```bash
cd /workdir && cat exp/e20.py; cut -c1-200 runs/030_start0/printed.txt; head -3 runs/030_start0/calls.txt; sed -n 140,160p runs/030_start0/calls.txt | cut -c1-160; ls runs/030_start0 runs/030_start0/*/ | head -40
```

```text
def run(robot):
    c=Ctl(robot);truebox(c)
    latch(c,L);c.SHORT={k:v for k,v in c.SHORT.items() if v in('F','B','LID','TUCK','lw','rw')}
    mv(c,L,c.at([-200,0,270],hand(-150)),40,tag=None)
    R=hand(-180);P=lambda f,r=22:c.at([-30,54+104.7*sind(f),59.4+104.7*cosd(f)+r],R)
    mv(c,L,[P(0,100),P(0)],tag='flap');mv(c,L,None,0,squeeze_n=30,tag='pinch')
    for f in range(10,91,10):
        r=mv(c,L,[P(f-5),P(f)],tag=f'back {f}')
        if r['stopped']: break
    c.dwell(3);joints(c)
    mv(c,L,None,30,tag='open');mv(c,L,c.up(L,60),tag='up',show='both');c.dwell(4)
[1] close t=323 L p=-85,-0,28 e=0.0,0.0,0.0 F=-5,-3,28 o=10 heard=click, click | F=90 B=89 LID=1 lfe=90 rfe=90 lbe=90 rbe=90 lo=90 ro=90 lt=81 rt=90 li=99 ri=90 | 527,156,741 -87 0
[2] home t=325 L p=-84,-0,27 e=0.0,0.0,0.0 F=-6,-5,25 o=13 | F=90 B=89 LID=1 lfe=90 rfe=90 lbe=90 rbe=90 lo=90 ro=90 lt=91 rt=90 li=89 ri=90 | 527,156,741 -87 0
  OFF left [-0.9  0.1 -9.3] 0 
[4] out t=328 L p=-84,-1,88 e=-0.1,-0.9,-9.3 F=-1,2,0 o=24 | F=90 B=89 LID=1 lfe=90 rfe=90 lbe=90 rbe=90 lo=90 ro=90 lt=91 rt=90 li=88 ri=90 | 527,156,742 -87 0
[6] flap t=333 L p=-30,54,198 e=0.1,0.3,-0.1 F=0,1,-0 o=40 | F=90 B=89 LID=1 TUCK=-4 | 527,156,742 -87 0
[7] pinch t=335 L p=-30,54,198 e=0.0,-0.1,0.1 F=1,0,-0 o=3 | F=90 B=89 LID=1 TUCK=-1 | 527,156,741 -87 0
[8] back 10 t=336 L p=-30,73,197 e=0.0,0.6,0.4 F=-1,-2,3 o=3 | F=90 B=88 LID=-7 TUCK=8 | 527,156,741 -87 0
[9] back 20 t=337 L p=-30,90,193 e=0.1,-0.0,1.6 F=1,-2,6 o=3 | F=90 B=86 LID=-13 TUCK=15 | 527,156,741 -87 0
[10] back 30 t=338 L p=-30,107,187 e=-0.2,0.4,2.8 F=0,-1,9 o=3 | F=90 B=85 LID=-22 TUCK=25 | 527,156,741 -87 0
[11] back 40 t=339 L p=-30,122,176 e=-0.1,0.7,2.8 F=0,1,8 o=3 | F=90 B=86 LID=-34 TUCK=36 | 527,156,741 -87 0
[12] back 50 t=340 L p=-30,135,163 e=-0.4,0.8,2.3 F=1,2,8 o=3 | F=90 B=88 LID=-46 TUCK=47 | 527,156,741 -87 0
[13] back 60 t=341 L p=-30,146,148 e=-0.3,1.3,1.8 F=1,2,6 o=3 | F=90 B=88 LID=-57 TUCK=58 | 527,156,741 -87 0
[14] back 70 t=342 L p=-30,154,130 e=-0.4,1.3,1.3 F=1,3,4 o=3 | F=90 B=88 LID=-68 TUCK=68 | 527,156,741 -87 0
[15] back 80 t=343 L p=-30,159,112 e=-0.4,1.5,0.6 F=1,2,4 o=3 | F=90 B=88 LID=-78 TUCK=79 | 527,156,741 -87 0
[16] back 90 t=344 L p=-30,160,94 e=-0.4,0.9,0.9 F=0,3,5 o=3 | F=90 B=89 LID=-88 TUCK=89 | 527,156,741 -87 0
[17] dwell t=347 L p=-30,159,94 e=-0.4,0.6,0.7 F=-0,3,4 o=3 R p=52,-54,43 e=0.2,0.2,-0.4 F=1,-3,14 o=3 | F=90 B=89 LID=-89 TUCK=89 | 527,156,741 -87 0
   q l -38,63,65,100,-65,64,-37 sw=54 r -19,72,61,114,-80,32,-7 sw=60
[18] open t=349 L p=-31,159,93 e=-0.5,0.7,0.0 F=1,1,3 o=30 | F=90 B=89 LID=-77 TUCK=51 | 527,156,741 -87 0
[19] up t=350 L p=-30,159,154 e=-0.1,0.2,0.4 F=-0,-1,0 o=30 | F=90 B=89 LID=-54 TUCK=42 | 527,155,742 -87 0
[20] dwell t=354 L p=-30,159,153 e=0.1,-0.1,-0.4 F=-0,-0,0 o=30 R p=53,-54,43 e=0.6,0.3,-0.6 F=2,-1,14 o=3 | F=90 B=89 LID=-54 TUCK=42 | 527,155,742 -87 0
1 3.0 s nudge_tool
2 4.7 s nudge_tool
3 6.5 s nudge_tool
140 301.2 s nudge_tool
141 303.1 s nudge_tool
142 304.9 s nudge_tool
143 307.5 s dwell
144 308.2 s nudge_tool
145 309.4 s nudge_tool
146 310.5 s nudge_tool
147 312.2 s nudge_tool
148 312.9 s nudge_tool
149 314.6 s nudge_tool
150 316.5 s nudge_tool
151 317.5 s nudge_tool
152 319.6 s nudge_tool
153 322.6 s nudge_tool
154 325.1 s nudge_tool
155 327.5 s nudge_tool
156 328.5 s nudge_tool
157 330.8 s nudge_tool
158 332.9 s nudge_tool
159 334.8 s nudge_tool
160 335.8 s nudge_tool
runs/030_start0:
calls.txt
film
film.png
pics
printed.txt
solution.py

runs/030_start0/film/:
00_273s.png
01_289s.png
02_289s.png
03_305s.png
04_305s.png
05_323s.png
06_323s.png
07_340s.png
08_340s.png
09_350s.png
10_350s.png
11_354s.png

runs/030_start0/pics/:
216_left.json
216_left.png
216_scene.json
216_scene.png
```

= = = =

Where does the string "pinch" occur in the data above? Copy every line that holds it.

    mv(c,L,[P(0,100),P(0)],tag='flap');mv(c,L,None,0,squeeze_n=30,tag='pinch')
[7] pinch t=335 L p=-30,54,198 e=0.0,-0.1,0.1 F=1,0,-0 o=3 | F=90 B=89 LID=1 TUCK=-1 | 527,156,741 -87 0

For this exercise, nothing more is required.